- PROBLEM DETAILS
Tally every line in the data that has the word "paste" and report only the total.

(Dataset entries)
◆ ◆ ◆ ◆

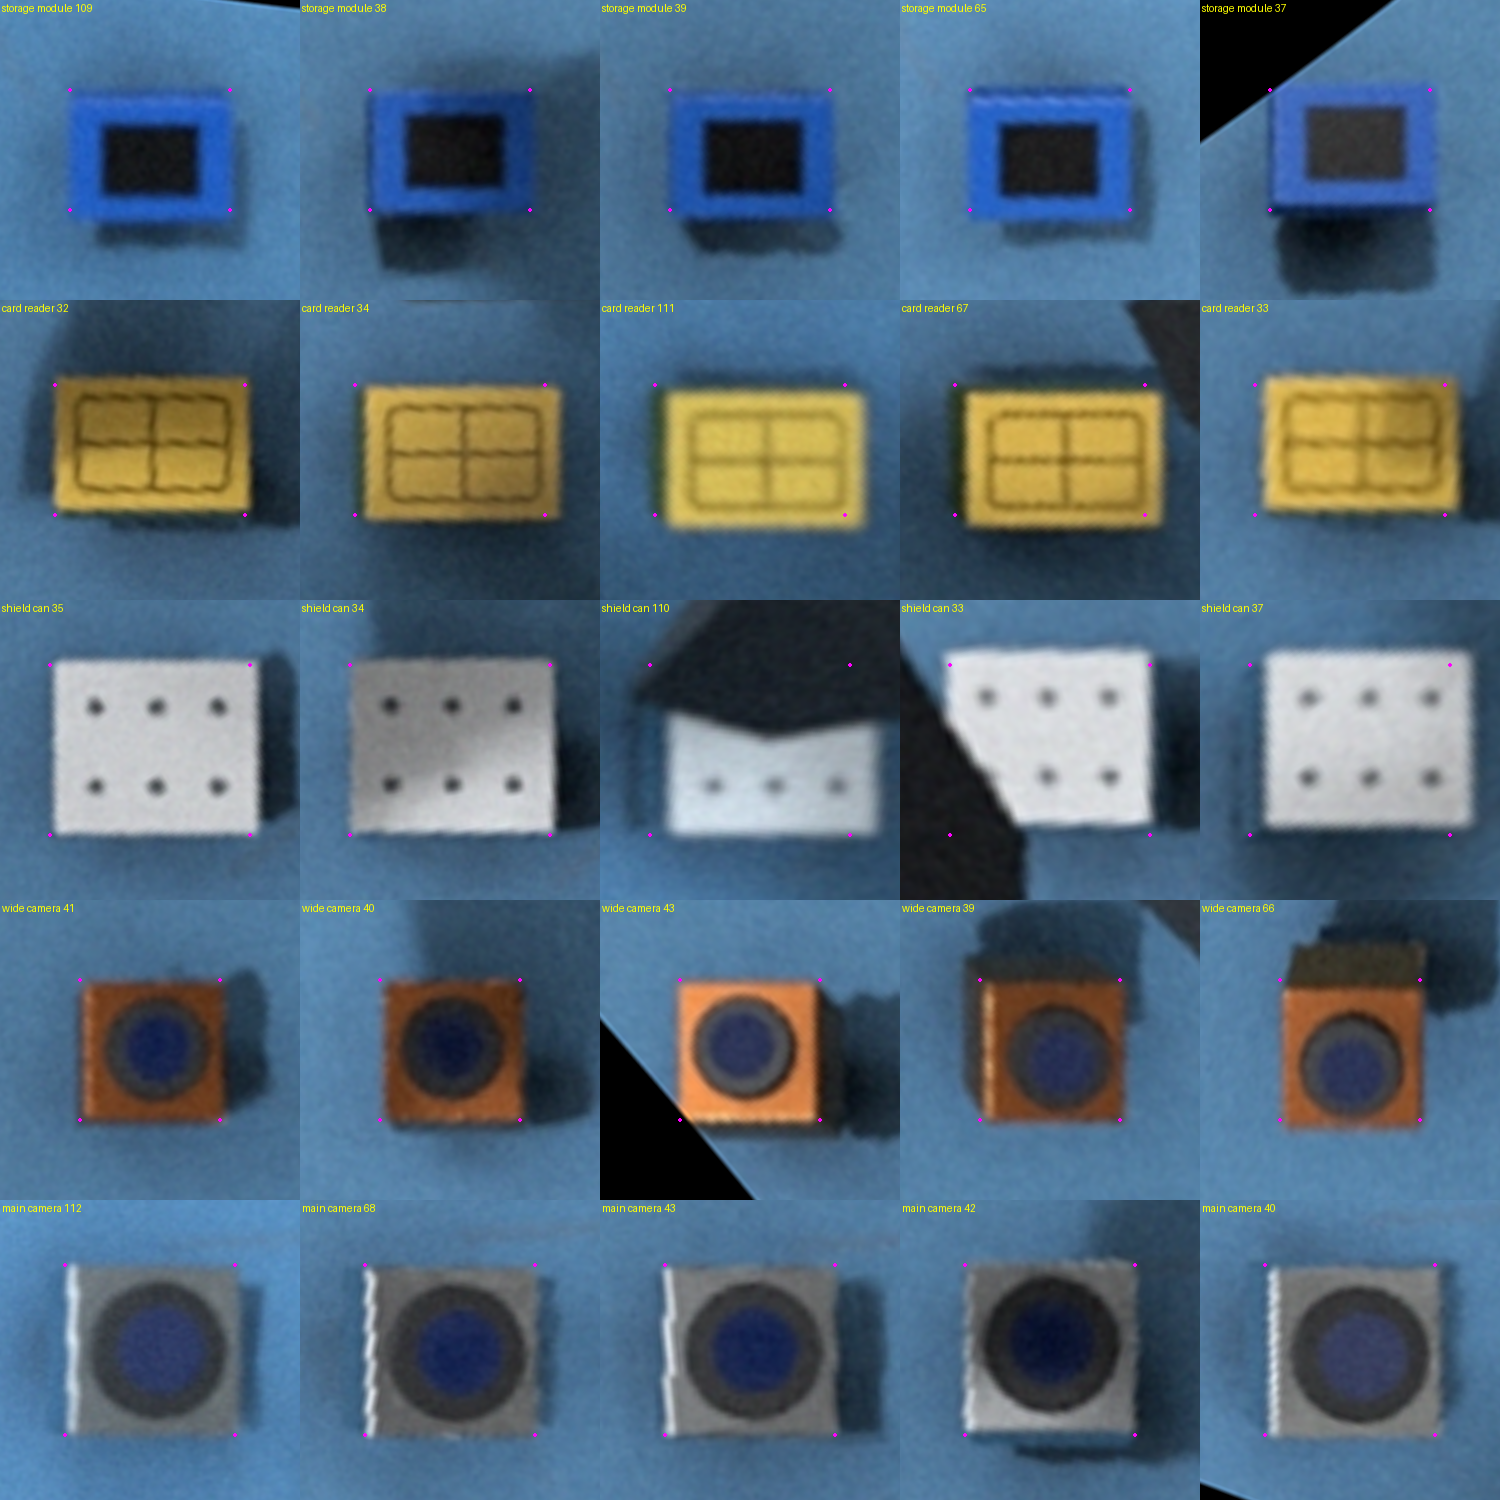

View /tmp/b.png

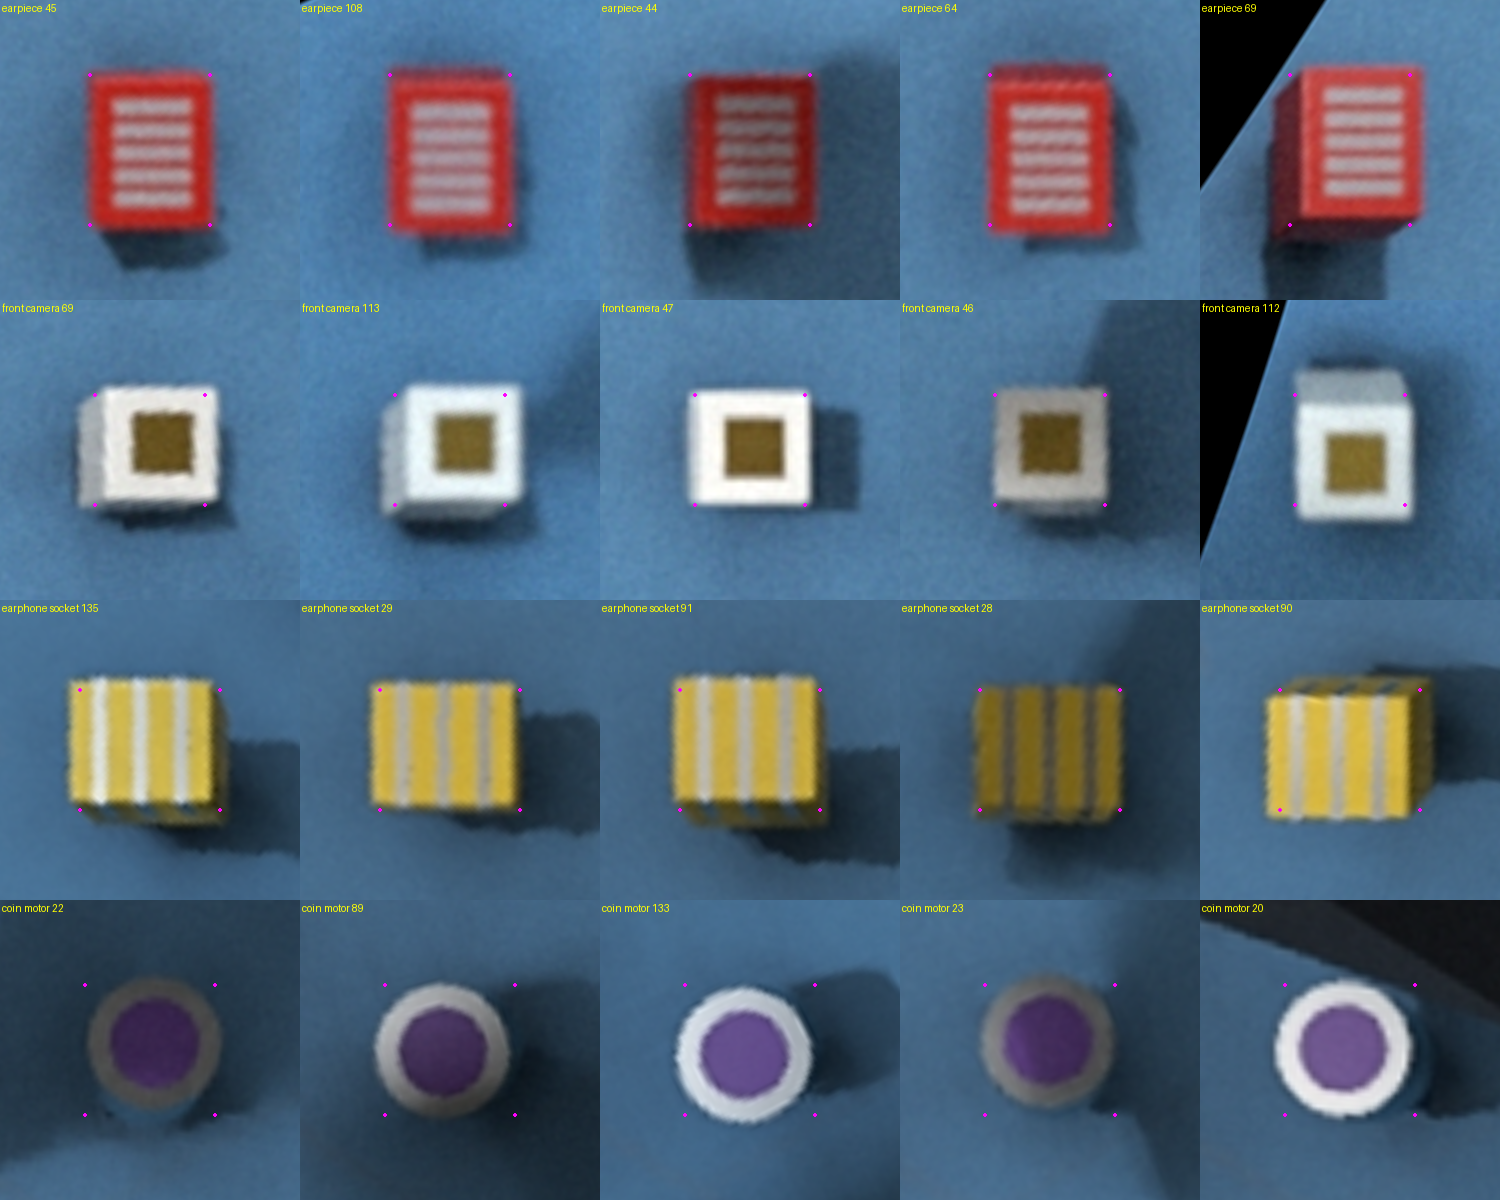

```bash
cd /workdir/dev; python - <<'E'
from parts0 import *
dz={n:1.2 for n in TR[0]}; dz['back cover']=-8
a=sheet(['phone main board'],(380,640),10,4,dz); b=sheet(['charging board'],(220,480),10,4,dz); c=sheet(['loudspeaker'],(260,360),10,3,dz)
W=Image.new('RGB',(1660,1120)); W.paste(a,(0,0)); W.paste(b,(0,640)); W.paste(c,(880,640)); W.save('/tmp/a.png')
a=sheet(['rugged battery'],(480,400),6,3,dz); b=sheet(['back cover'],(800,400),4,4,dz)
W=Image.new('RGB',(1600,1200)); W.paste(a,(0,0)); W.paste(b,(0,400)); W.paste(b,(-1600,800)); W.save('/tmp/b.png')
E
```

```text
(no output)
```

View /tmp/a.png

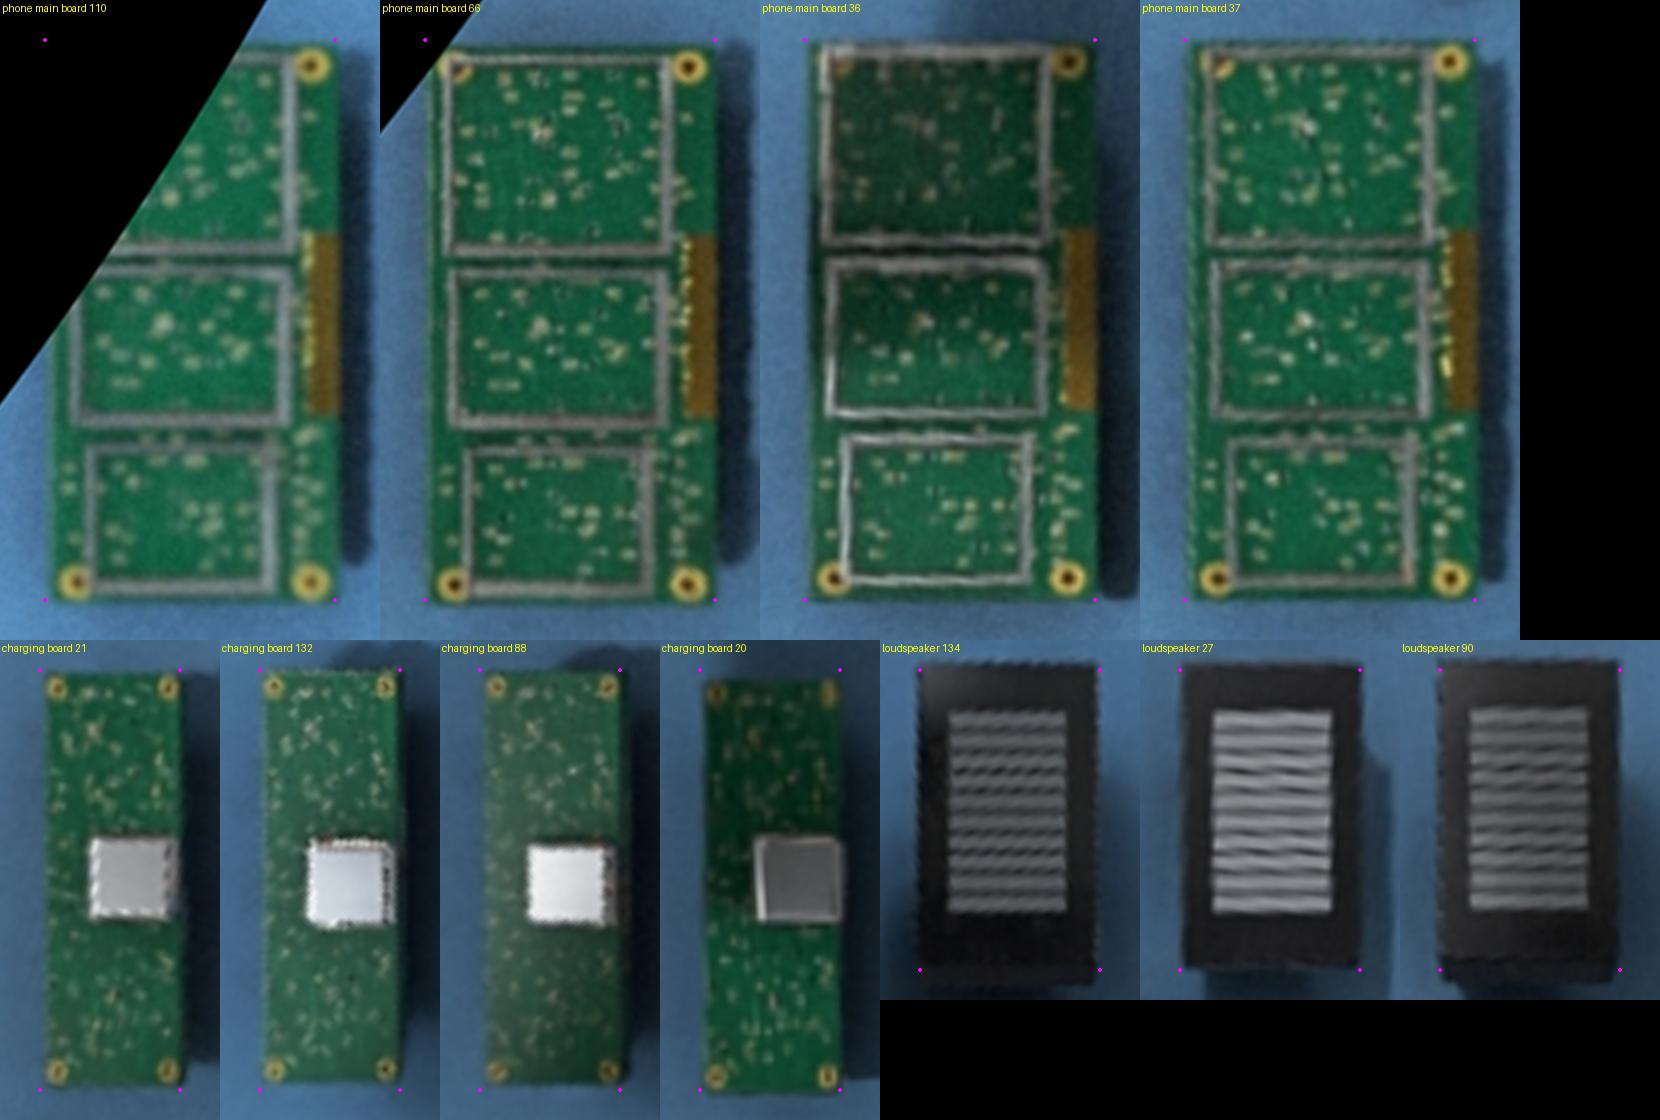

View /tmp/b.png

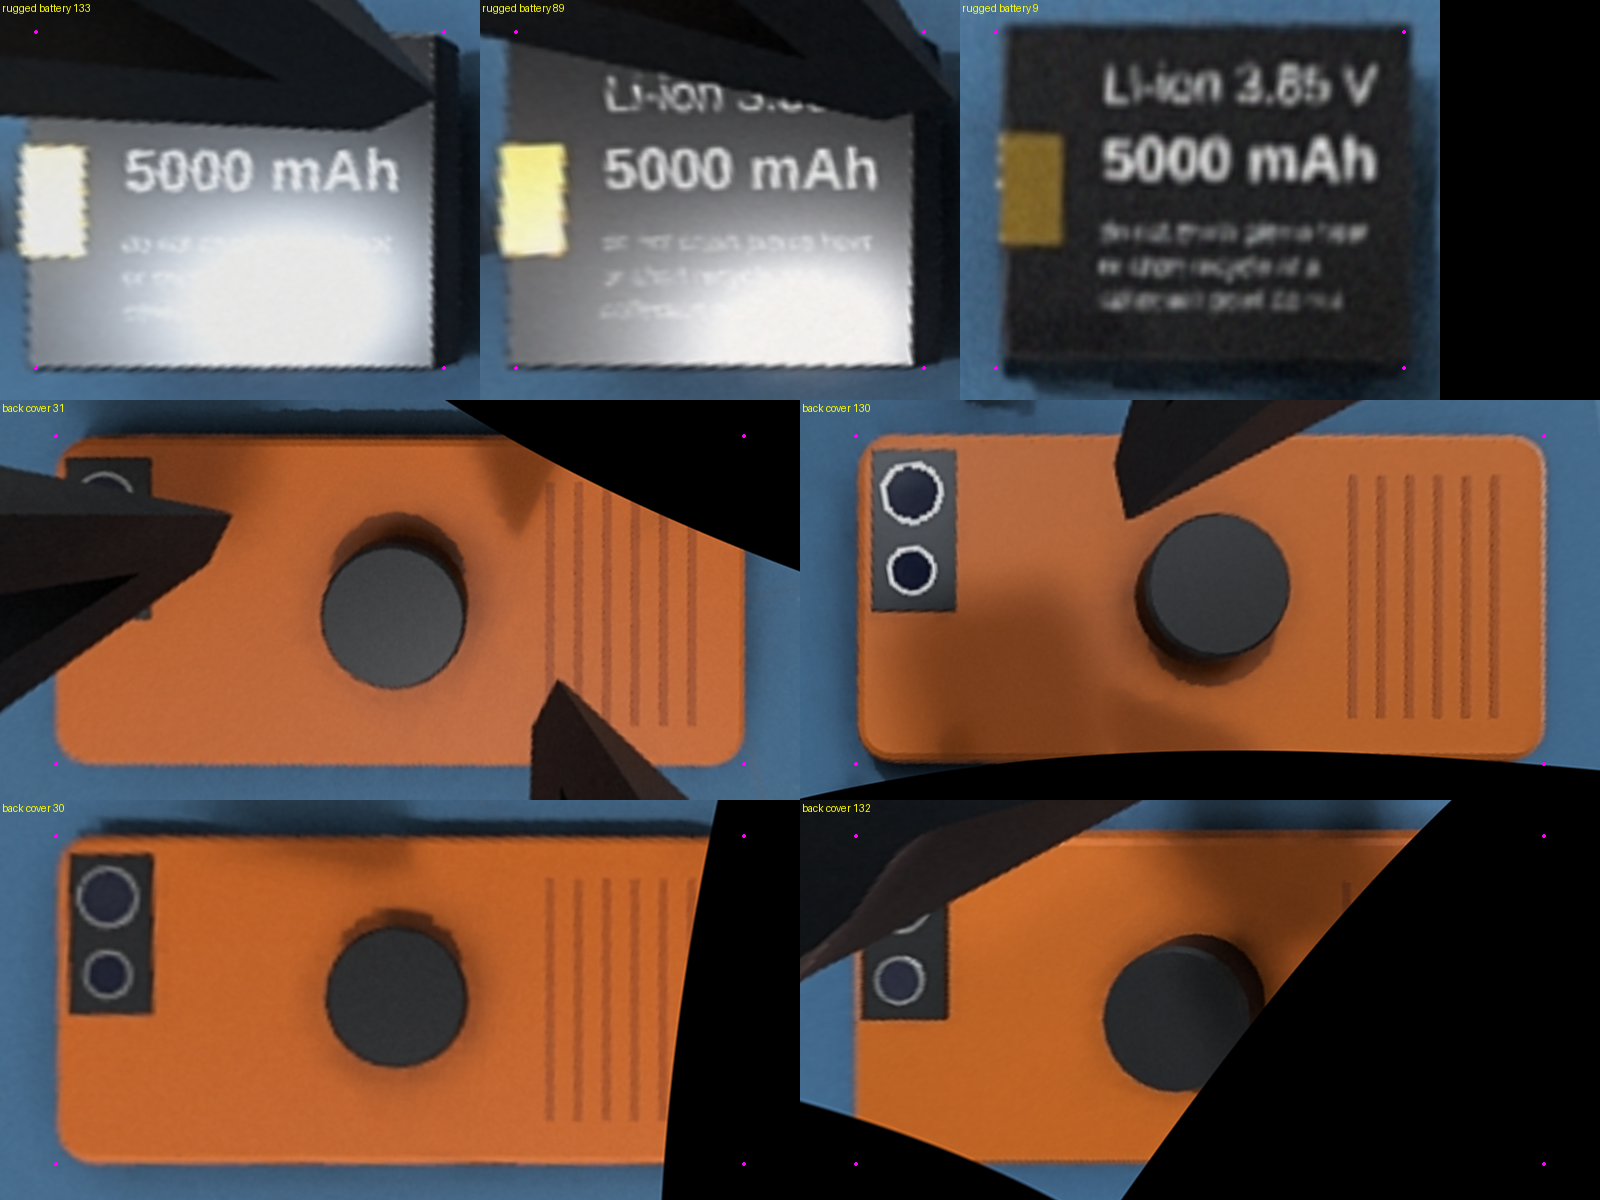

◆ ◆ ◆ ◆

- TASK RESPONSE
2